If you did share the list with such restrictions, did your partner abide by the rules or did your planted address get appeals and mailing beyond what you had agreed to? (Common trick when sharing lists is to add the names and addresses of employees with a low public profile or friends/family members who have agreed to help you keep an eye on how the list is used.)

Blogging Caveats

I was attending a seminar on public relations today and the speaker addressed some issues about blogs which I realized are self-evident to me as a blogger, but might not be so clear to anyone pondering starting one.

As much as I like to talk about how useful blogs can be to arts organizations, they aren’t for everyone. As with any application of technology, you shouldn’t be trying to use blogs or podcasts or whatever because they are the hot new thing everybody is using. Employing a technology poorly with no sense of purpose is worse than employing it poorly with an objective. If you have a purpose, then you know what direction to pursue to make the technology work for you. Without a purpose, you are forever flailing.

In relation to blogs in particular-

Don’t start one if you don’t have time to regularly devote to it. The online community is voracious. If you commit to writing every day, write that often. If it is weekly, then stick to that general schedule. If you aren’t producing as promised, people will stop visiting. Since you are probably blogging for the exposure and public relations benefit a lack of regular visitors has little value. Worse, people may start filling your comments section with insults and harsh criticism if they think no one is minding the store.

Blogging is definitely time consuming unless you are the type that can produce prolifically with little effort so you definitely want to make sure you have the time. One of the important operative words there is YOU. One of the mistakes the public relations people cited is having subordinates ghost writing for the head of an organization since the boss rarely has the time. The damage that is done and the loss of faith that occurs when it is revealed that the boss isn’t the one writing is often quite great.

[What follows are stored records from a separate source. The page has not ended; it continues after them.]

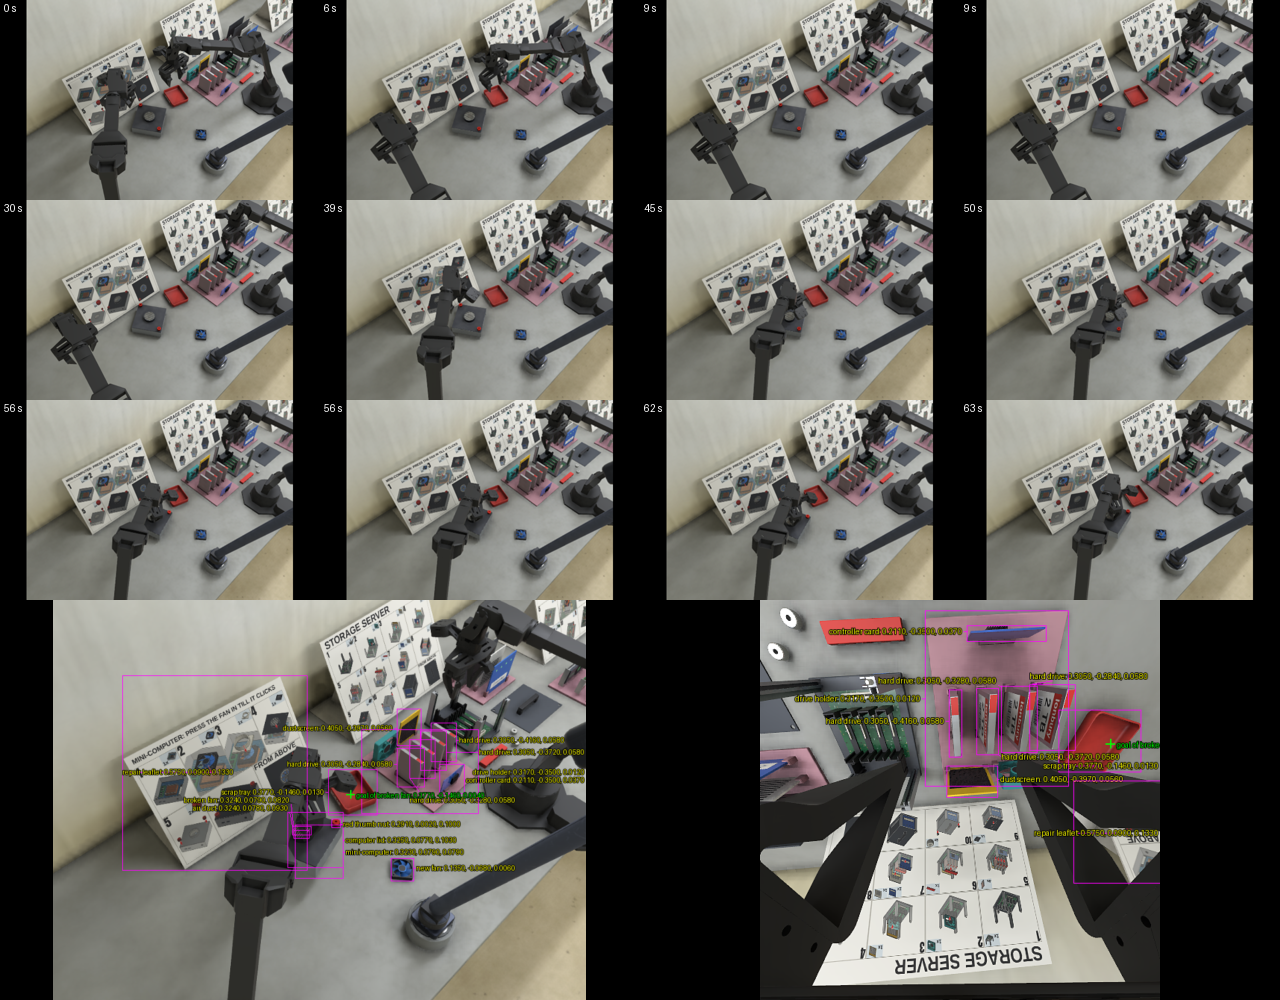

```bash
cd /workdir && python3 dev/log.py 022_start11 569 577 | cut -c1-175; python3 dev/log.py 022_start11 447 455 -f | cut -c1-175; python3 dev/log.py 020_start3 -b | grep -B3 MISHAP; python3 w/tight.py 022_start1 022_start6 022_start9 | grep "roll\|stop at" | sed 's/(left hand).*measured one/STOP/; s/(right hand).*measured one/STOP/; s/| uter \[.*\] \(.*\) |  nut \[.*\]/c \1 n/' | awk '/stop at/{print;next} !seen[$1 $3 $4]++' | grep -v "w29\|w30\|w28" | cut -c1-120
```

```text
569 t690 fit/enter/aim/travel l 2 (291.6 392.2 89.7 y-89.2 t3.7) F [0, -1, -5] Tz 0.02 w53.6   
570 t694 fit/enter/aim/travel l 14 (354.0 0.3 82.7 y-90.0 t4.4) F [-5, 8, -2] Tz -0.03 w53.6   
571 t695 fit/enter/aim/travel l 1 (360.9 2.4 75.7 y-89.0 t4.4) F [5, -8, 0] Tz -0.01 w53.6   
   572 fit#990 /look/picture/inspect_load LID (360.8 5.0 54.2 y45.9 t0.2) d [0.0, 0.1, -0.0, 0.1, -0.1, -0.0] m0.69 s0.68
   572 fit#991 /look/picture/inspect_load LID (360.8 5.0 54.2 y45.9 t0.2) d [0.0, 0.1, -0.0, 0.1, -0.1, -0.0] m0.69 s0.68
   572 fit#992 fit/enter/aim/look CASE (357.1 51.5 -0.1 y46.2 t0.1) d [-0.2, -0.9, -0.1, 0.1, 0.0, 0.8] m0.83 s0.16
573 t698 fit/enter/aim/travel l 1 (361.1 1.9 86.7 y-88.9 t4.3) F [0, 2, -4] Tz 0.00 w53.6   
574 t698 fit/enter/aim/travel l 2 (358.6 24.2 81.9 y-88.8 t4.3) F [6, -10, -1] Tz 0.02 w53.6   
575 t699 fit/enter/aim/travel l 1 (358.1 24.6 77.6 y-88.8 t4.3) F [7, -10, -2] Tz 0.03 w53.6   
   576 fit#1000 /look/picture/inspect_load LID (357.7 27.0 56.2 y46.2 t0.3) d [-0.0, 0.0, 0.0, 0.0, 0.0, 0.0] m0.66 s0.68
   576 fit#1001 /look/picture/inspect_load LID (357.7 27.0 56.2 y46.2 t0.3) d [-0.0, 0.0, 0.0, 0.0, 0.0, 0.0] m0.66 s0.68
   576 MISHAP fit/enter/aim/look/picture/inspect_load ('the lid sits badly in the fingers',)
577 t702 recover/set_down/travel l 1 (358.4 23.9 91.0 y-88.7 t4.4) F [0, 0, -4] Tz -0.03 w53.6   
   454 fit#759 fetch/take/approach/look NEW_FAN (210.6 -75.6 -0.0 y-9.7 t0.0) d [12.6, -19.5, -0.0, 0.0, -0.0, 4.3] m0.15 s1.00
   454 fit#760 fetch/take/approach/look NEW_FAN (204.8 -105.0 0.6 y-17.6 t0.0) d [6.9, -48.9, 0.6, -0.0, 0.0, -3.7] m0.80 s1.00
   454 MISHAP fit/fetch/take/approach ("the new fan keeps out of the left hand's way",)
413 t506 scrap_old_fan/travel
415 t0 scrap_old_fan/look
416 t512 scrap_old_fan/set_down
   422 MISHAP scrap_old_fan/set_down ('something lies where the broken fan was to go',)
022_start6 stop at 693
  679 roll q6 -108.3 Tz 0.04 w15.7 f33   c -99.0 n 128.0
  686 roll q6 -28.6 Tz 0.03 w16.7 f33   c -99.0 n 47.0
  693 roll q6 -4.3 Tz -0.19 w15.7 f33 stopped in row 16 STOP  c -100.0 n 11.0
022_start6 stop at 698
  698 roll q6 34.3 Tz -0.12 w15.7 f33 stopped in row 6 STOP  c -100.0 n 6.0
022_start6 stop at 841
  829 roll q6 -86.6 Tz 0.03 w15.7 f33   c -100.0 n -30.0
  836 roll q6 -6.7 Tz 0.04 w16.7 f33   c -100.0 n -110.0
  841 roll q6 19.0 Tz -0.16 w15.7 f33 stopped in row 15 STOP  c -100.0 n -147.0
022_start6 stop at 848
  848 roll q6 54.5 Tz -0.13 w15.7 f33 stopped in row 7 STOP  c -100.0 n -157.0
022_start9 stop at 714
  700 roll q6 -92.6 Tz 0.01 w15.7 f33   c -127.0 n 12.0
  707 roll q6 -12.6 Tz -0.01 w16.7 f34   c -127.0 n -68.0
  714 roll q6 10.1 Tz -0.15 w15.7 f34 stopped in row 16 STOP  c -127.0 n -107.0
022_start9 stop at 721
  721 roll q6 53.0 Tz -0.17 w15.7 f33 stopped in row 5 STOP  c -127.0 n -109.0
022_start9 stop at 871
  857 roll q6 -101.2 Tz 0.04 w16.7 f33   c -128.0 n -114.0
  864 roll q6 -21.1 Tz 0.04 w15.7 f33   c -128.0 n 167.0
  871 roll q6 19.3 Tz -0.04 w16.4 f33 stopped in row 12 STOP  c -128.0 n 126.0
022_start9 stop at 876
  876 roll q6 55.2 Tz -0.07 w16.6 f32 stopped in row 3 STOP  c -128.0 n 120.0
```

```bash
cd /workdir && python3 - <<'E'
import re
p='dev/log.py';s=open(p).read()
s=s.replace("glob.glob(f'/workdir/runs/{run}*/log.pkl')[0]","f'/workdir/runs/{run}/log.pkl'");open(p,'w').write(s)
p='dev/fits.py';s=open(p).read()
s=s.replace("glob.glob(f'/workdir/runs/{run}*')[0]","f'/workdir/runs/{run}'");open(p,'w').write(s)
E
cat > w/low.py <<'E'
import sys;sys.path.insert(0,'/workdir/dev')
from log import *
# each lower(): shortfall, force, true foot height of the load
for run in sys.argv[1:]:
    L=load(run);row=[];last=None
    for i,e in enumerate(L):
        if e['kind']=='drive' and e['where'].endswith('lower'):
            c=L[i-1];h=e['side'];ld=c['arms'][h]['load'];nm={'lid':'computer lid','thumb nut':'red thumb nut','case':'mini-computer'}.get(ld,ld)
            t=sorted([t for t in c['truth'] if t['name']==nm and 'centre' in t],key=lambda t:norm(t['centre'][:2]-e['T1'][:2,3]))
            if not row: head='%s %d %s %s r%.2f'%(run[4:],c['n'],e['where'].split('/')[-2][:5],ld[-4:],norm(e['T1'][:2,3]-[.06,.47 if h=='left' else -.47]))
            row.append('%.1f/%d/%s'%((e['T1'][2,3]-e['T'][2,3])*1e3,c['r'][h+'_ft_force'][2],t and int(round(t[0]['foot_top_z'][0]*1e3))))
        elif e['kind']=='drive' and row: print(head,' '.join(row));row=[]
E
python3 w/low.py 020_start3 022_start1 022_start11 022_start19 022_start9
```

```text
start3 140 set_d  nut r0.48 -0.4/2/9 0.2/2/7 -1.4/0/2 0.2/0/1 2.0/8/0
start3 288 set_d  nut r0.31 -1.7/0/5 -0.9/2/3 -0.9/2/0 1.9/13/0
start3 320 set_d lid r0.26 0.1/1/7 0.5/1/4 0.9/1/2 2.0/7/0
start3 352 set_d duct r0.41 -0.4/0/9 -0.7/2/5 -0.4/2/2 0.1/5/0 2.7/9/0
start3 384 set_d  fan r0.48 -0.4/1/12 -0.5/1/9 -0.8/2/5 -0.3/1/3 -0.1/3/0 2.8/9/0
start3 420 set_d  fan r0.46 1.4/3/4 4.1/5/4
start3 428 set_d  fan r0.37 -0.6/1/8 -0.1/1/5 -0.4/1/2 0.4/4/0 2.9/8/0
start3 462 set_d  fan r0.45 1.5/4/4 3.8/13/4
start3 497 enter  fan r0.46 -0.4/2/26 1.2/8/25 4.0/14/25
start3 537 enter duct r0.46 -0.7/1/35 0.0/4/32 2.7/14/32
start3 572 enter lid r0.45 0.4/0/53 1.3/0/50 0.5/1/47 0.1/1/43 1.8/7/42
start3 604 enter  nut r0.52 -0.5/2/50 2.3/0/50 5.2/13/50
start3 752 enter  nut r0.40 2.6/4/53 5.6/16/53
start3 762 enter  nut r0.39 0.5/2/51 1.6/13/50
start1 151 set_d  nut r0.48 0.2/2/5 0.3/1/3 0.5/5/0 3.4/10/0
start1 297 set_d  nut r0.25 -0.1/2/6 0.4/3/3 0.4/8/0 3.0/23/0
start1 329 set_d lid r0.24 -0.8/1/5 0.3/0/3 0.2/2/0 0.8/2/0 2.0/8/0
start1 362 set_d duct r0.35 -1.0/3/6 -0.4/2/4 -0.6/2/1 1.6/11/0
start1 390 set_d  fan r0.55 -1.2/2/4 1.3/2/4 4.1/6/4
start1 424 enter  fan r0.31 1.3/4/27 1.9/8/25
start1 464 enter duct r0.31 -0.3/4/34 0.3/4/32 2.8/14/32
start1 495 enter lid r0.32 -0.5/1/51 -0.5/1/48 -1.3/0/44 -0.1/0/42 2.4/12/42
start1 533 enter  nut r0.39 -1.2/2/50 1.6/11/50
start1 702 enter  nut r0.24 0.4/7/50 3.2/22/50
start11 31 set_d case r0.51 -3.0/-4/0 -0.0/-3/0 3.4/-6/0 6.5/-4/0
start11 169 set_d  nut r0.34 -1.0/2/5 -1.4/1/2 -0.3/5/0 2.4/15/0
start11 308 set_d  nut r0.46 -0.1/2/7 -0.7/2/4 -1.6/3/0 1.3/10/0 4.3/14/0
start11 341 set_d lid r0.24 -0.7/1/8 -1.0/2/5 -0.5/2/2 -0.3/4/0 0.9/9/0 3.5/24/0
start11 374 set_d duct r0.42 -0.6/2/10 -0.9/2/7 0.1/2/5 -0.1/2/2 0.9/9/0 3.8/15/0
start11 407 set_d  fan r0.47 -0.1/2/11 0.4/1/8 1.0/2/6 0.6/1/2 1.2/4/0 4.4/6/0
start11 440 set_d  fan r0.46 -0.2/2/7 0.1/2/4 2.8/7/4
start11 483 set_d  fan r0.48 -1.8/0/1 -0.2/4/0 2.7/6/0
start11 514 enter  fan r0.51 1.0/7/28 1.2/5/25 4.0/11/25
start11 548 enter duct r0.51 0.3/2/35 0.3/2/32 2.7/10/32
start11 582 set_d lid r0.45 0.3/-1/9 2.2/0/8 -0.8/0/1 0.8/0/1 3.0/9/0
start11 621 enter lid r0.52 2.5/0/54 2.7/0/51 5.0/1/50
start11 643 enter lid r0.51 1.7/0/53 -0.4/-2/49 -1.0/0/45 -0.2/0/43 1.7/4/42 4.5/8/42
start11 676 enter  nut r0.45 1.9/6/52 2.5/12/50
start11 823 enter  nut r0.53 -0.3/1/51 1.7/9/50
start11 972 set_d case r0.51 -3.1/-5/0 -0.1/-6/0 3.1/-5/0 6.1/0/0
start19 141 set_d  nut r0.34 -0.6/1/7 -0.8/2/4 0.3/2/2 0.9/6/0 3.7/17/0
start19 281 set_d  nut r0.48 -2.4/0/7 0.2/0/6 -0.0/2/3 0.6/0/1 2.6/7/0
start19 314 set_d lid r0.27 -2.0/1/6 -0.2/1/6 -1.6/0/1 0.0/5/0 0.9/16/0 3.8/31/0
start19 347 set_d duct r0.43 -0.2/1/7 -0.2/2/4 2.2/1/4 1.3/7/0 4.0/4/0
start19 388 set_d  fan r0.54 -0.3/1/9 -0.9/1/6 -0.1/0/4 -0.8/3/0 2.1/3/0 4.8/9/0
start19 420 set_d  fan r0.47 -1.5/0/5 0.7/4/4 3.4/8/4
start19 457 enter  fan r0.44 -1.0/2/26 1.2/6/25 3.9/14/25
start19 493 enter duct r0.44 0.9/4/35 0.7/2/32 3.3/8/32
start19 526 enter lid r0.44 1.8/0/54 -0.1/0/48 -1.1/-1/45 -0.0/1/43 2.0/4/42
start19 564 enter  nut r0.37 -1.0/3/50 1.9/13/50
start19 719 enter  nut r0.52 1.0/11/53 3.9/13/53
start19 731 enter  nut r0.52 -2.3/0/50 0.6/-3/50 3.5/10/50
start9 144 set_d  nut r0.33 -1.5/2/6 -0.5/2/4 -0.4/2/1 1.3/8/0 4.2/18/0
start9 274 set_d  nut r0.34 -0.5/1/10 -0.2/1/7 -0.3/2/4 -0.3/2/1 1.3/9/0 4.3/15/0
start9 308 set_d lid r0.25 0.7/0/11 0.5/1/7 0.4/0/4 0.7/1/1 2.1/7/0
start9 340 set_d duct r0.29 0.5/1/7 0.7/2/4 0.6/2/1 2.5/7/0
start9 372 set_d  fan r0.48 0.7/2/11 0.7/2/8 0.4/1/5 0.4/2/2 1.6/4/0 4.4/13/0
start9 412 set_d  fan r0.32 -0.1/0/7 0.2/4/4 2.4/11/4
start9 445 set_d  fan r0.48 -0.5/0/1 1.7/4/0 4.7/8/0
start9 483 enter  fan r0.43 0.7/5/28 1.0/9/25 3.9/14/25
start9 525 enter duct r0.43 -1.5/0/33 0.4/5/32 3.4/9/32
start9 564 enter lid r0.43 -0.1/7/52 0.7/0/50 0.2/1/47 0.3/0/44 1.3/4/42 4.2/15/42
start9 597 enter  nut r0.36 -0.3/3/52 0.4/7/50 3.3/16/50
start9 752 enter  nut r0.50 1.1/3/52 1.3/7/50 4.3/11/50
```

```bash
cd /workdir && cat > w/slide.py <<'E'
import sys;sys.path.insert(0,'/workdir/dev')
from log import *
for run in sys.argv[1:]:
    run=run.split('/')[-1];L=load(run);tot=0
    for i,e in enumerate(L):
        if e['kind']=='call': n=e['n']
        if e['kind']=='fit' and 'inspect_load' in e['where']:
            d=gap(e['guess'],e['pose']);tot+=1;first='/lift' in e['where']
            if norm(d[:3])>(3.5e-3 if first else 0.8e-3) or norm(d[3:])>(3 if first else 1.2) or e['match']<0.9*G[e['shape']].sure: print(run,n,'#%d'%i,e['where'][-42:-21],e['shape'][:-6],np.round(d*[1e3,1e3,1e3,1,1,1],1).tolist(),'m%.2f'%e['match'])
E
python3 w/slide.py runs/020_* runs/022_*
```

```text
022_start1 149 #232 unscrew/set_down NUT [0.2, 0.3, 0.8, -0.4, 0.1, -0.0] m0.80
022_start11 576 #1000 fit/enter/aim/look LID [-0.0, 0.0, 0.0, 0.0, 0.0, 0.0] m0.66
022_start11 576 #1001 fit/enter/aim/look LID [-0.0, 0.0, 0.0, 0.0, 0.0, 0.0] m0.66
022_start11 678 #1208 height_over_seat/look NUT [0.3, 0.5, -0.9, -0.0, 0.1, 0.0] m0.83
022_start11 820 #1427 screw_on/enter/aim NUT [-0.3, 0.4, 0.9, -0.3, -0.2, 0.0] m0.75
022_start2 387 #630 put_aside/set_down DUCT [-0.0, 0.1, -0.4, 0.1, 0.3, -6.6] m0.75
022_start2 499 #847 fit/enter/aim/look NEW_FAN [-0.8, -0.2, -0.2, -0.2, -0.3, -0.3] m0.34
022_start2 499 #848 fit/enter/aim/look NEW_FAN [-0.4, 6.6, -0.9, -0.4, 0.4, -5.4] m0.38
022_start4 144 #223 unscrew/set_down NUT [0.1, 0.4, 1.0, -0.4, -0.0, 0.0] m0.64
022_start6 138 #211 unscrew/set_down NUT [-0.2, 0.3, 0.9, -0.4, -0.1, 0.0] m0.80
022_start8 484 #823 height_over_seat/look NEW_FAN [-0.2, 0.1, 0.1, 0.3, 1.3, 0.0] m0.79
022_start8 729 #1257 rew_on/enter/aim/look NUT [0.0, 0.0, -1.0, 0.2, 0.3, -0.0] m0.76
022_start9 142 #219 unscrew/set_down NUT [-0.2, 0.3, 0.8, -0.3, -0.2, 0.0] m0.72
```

At the very least, the person under whose name the entries are being written should be reviewing the material before it is posted. Ideally, they should be the one hitting the post button.

My last pointer is the most difficult to advise people about due to a lack of hard and fast rules. Be careful when and how you respond to criticism. Some times you have to respond quickly to avert a real crisis in progress. Often you should only do so after some consideration and letting your temper cool or not at all. Unfortunately, fiery invective and wild accusations often appear to require addressing immediately lest the blogosphere think ill of you.

It is only later that you realize you proved the old maxim–It is better to remain silent and be thought a fool than to speak and remove all doubt. Thanks to search engine caches, it can be rather difficult to expunge the record of what you said from the internet by simply editing your entries. Blogging and emailing have joined driving as activities you shouldn’t engage in while agitated.